The 158-Pound Marriage
- First edition
- Author: John Irving
- Language: English
- Publisher: Random House
- Publication date: August 12, 1974
- Publication place: United States
- Media type: Print (hardback & paperback)
- Pages: 245 pp
- ISBN: 0-394-48414-2
- OCLC: 914828
- Dewey Decimal: 813/.5/4
- LC Class: PZ4.I714 On PS3559.R8
- Preceded by: The Water-Method Man
- Followed by: The World According to Garp

= The 158-Pound Marriage =

1974 novel by John Irving

The 158-Pound Marriage is the third novel by American author John Irving. The book explores the sexual revolution-era trend of "swinging" (partner-swapping) via a glimpse into the lives of two couples in a small New England college town who enter casually into such an affair, with disastrous consequences.

==Plot summary==

The narrator (who never identifies himself by name) is a college professor and a relatively unsuccessful author of historical novels. While doing research in Vienna, Austria, he met Utch, an orphaned survivor of the German occupation and the Russian siege at the end of World War II. At the opening of the novel, the narrator and Utch are married with two children and live a relatively placid existence until, at a faculty party, they become acquainted with Severin Winter, a Viennese-born professor of German and coach of the school's wrestling team, and his wife Edith, a WASP from a privileged background (she met her husband in Vienna while on a buying trip for MOMA) who is an aspiring fiction writer. The narrator begins a mentor-protégé relationship with Edith, and soon the couples are sharing dinners and arranging play dates for their children. As the narrator becomes more attracted to Edith, and Utch begins to fall for Severin, the couples begin trading spouses for sexual encounters at the end of their dinner dates. At first the affairs proceed smoothly, with emotional conflict submerged beneath sexual curiosity, but soon enough, obsessive love rears its ugly head, and the narrator begins to discover that the Winters have not been entirely honest with him and his wife about their motives for entering the affair.

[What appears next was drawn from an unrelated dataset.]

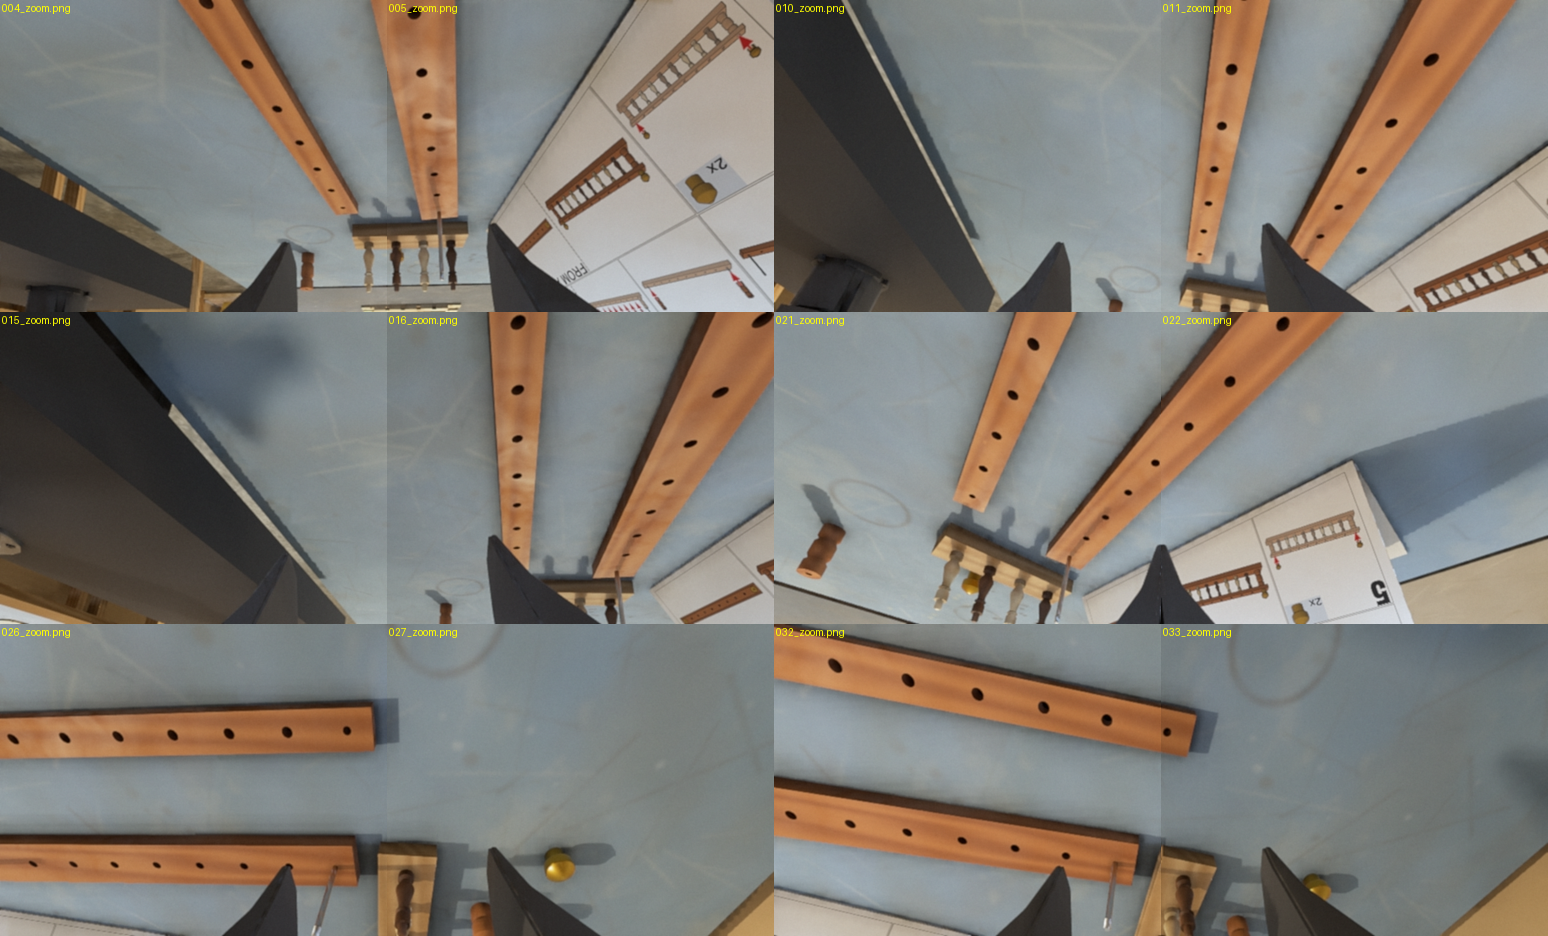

It is ultimately revealed that sometime prior to the events of the novel Severin had an affair with a teacher at the school, and when Edith discovered this she became furious and depressed. In an attempt to provide her with some emotional leverage against him, Severin arranged for Edith to become sexually involved with the narrator, while he himself would sleep with Utch. This foursome soon thereafter fragments; Severin and Edith are able to repair their relationship and forgive each other for the pains they have inflicted on one another. The narrator and Utch, however, are a different story. The narrator had developed genuine feelings for Edith, and while she did seem to reciprocate them, at least to a small degree, he is left despondent after she ends their liaison to salvage her marriage to Severin. For her own part Utch had fallen completely in love with Severin, and she is left devastated upon learning he did not feel the same for her. Utch leaves and takes their children with her, returning to her native Austria to sort out her feelings; she also takes her husband's passport so he cannot follow her. Edith and Severin likewise move to Austria, though it is revealed through letters that Utch writes her husband that she and the Winters do not interact with each other. The novel ends with a small bit of hope for the narrator and Utch when she mails him his passport, indicating she is now ready to mend their relationship.

The sport of wrestling featured prominently—the novel's title refers to the 158-pound weight class, which Severin considers the most elite competitive weight—and a subplot eventually emerges involving Winter's protégé, a peculiar wrestling prodigy from Iowa who transfers to Winter's college because of its superior biology department and becomes a pawn in the fallout of the two couples' swinging relationship.